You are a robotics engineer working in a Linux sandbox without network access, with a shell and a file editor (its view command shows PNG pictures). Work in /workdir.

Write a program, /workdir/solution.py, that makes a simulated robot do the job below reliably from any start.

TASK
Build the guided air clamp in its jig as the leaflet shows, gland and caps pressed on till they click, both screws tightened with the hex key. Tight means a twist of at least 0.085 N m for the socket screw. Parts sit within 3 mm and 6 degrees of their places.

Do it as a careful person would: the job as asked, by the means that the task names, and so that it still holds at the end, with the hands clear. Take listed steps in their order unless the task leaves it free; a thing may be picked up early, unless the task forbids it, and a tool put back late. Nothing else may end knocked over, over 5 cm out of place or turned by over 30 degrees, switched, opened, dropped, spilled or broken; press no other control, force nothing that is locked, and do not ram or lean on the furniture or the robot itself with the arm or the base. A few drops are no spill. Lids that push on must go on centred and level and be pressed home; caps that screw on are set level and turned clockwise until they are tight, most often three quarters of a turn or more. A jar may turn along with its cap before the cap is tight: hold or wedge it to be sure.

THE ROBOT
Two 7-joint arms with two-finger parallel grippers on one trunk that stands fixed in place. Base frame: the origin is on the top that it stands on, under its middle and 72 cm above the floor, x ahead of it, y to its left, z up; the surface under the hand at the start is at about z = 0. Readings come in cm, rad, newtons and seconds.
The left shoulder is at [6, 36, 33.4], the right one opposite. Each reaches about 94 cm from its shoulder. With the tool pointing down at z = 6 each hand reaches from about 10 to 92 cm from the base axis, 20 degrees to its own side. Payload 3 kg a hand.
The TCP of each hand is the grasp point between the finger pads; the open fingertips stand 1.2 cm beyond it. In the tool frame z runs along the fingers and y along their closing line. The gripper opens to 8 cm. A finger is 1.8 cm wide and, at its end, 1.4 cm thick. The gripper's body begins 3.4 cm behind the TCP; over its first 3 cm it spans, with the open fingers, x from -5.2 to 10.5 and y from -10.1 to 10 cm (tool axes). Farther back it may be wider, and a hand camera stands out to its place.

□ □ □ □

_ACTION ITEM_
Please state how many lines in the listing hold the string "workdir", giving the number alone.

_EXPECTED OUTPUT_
2